「これまで全部ダメだったので…」

 年が明けて迎えた1月15日、マウンさんは朝から何も食べられなかったという。「もし山手線が止まったら」と心配になり早めに家を出た。午後1時には東京入管に到着した。

 「これまで(入管では)全部ダメだったから…。緊張しています」
 指定時刻の20分前、マウンさんは硬い面持ちで難民関連部門のある3階に向かった。「仮放免」での日本人保証人で、マウンさんが通う少林寺拳法の先生も駆けつけた。

 そして…、待つこと約2時間、マウンさんが戻ってきた。表情は柔らかだ。手元に目を向けると、真新しい在留カードが握られていた。

 マウンさんによれば、名前を呼ばれて入った部屋には入管職員とミャンマー語の通訳がいた。難民申請は認められなかったが、緊急避難措置として「特定活動6カ月 週28時間以内の就労可」の在留資格を与える旨が告げられたという。

 かつて1年9カ月も収容され、先の見えない「仮放免」の更新に90回近く足を運んだ東京入管…、マウンさんは晴れて正規の滞在者と認められた。 

「日本で頑張ってと、みんなから言われている気持ちが…」

 マウンさんが難民認定を求めた裁判で代理人を務めた渡辺彰悟弁護士(全国難民弁護団連絡会議代表)は入管当局や裁判所の対応に疑問を呈した。

 「彼は民主化運動に地道に従事してきて、本来ならば難民として保護されてしかるべき人物だ。
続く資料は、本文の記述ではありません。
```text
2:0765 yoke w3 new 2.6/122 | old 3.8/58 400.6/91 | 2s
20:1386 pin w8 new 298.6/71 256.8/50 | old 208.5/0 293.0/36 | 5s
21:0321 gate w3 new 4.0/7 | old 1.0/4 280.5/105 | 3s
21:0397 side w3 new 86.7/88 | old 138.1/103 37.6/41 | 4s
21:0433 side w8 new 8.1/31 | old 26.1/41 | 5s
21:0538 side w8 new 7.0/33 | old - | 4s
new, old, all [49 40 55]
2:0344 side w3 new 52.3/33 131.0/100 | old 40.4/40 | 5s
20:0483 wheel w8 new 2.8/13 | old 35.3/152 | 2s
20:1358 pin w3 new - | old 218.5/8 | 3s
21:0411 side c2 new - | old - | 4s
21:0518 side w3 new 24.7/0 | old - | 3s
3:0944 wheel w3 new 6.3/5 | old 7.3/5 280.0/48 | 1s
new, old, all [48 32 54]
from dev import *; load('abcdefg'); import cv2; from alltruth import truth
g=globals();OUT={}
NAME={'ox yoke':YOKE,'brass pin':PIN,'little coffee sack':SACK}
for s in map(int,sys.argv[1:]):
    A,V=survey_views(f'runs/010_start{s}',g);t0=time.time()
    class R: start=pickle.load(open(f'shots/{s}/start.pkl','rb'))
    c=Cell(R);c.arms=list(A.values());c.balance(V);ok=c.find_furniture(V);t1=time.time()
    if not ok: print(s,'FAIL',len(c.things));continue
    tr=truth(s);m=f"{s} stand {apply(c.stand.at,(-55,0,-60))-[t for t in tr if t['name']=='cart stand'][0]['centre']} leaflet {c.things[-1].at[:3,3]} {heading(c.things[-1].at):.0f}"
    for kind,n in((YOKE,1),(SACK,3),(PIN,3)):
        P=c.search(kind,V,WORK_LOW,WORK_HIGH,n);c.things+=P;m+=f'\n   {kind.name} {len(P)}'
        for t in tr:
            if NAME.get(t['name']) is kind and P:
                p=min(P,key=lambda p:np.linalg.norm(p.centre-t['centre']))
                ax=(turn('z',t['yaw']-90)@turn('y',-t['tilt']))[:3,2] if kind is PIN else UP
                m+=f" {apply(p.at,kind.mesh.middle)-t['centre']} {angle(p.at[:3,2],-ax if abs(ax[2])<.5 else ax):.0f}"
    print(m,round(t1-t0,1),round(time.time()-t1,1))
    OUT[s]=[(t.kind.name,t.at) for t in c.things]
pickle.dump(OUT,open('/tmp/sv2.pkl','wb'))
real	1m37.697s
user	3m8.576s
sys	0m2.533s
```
クーデターが起きたにもかかわらず裁判でも敗訴し、不運なことにここに至るまで延々と待たされた。なぜクーデターから4年もたって緊急避難措置で在留が認められるのか、まったく理解できない」

 そのうえで「(入管当局が)保護すると表明しながら対応を先延ばしにするのは、当事者にとってより大きな苦痛を伴うことを理解してほしい。彼の姿を見ていると、在留を正規化することは、外国人にとって尊厳を回復する第一歩だとわかる。緊急避難措置の意味は、まさにそこにあるはずだ」と強調した。

 マウンさんは今後、住民登録と国民健康保険の手続きを済ませ、自動車学校の免許合宿に行って就職に備えるという。

 別れ際、日本語でこんな言葉を残した。

 「これから僕の人生が始まります。いま、みんなから『あなたは日本で頑張ってください』と言われている気持ちです」

 人が、人として、尊厳を持って生きることができる。その重さをあらためて教えられた思いがした。